Informe ENSP: Feita a negociação de mercado para o acesso aos medicamentos, de que forma eles são distribuídos nos países? Como se dá a entrada e a distribuição dos medicamentos para a população?

Jorge Bermudez:
A Unitaid trabalha exclusivamente financiando medicamentos e diagnósticos. Possuímos uma estrutura centrada na OMS e trabalhamos por meio de parceiros, que são obrigados a fazer acordos com os Ministérios da Saúde de cada país, de forma a fortalecermos o sistema de saúde deles. Trabalhamos em 93 países no mundo inteiro e vemos nessa forma de agir uma maneira de tornar mais sólida a gestão do sistema de saúde de cada país.

Portanto, os medicamentos entram via Ministério da Saúde, e a gestão fica a cargo dos ministérios.

Informe ENSP: Em 2008, o Brasil sediou a primeira reunião internacional da Unitaid. O fato de o país ter sido escolhido é um reflexo de sua atuação na organização? Aliás, qual tem sido o papel do Brasil?

Jorge Bermudez:
O Brasil, como um dos cinco países fundadores, tem um papel fundamental e forte nas reuniões do conselho como um membro executivo e se faz representar pelo Ministério da Saúde e o Ministério das Relações Exteriores. Além de ter sediado a única reunião do Conselho Executivo fora de Genebra, sempre se faz representar com uma voz muito forte. O país tem uma atuação bastante participativa, forte, com uma voz pró-ativa e defendendo as propostas importantes para o Unitaid.

Informe ENSP: O senhor foi um dos fundadores do Núcleo de Assistência Farmacêutica da ENSP (NAF). Tem acompanhado as ações do núcleo? Como o senhor avalia seu crescimento de alguns anos pra cá?

Jorge Bermudez:
O NAF foi criado em 1998. É um Centro Colaborador da Opas/OMS com forte atuação na América Latina e também em outras regiões do mundo. Tem colaborado ativamente na capacitação de recursos humanos para a região e exerce um trabalho articulado com a Opas na formulação de políticas farmacêuticas em alguns países.

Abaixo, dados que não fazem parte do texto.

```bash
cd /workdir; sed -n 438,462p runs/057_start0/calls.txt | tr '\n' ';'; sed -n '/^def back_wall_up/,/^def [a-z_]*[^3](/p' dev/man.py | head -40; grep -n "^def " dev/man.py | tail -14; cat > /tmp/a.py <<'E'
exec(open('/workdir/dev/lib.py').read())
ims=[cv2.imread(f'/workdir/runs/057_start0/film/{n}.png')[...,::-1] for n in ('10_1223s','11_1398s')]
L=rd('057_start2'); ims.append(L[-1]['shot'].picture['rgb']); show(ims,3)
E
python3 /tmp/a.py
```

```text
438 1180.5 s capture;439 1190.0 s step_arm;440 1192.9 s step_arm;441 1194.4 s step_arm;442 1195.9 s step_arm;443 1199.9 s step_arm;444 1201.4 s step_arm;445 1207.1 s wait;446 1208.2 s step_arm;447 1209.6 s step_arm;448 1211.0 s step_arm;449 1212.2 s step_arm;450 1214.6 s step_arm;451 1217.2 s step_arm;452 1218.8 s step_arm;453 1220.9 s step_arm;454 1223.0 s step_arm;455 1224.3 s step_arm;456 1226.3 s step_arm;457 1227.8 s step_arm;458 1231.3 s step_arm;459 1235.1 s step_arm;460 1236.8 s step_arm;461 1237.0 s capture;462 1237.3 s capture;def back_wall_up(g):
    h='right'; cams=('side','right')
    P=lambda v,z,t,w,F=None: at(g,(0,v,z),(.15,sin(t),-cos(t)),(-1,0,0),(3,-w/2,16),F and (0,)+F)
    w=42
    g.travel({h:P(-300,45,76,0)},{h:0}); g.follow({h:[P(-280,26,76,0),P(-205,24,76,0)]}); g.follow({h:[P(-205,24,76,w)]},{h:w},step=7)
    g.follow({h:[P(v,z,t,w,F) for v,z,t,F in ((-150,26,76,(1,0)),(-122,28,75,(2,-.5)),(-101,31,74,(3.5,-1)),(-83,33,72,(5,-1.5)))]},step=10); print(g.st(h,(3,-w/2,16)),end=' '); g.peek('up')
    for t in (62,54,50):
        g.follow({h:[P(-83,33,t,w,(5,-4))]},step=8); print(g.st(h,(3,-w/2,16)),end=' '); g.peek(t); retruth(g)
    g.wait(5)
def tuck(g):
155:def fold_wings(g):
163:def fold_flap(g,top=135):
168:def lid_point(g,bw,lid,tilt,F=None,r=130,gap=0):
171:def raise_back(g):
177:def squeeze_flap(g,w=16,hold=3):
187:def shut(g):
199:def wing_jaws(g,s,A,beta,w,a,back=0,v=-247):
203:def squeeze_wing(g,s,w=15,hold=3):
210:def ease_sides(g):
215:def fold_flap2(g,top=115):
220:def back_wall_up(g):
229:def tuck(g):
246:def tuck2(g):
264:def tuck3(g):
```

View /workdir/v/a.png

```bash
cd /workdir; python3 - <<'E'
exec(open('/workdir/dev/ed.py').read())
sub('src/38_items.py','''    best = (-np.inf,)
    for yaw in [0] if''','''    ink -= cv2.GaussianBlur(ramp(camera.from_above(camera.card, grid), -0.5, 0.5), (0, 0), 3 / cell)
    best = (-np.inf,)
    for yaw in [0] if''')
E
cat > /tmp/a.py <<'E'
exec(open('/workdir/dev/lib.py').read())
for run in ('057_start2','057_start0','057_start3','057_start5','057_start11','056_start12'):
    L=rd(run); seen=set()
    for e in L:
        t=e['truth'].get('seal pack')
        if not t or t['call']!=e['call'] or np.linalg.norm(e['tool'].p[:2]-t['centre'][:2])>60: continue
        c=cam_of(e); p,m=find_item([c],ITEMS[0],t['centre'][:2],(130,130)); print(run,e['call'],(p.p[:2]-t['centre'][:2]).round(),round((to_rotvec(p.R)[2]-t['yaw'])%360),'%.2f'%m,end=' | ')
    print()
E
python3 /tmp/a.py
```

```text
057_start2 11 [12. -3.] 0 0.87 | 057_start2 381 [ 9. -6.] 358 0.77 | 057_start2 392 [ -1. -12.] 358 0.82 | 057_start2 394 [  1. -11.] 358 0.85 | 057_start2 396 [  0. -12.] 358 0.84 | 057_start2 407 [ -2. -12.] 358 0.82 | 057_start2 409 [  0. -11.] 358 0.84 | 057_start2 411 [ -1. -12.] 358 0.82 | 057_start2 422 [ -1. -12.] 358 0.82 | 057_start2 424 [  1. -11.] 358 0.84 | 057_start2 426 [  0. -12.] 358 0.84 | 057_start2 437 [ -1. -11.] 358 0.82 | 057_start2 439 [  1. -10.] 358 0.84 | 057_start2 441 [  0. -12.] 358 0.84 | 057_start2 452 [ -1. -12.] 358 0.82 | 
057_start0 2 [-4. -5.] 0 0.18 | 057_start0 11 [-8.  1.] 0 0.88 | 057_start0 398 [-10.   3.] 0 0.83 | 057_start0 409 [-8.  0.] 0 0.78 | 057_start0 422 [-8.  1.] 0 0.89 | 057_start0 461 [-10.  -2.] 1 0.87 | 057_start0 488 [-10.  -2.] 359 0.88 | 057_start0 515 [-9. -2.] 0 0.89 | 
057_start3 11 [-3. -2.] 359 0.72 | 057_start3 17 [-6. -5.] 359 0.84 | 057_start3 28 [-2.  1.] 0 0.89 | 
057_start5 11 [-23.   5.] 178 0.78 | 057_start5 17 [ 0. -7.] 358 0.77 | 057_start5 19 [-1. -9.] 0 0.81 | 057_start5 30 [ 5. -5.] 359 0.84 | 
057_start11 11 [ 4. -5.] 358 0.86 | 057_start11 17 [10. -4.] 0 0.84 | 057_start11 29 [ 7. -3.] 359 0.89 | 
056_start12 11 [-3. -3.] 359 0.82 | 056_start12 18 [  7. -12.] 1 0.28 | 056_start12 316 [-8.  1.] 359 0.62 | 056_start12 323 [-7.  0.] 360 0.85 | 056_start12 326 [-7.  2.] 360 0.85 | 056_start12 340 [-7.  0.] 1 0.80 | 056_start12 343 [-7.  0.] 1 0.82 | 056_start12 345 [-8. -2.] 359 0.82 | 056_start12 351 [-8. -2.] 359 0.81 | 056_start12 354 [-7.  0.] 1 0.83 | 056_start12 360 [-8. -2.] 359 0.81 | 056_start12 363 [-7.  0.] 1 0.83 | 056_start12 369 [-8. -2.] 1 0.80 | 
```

Vejo o NAF como um modelo de trabalho articulado na área da assistência farmacêutica, com trabalhos internos no país com o Conselho Nacional de Secretários de Saúde (Conass) e o Conselho Nacional de Secretarias Municipais de Saúde (Conasems), por exemplo, e fora do território nacional. Fui um dos principais propositores do NAF na sua formulação e me sinto satisfeito com sua evolução ao longo desses anos. O núcleo é um exemplo de gestão e trabalho articulado com outros órgãos, tanto na própria Fiocruz quanto fora dela.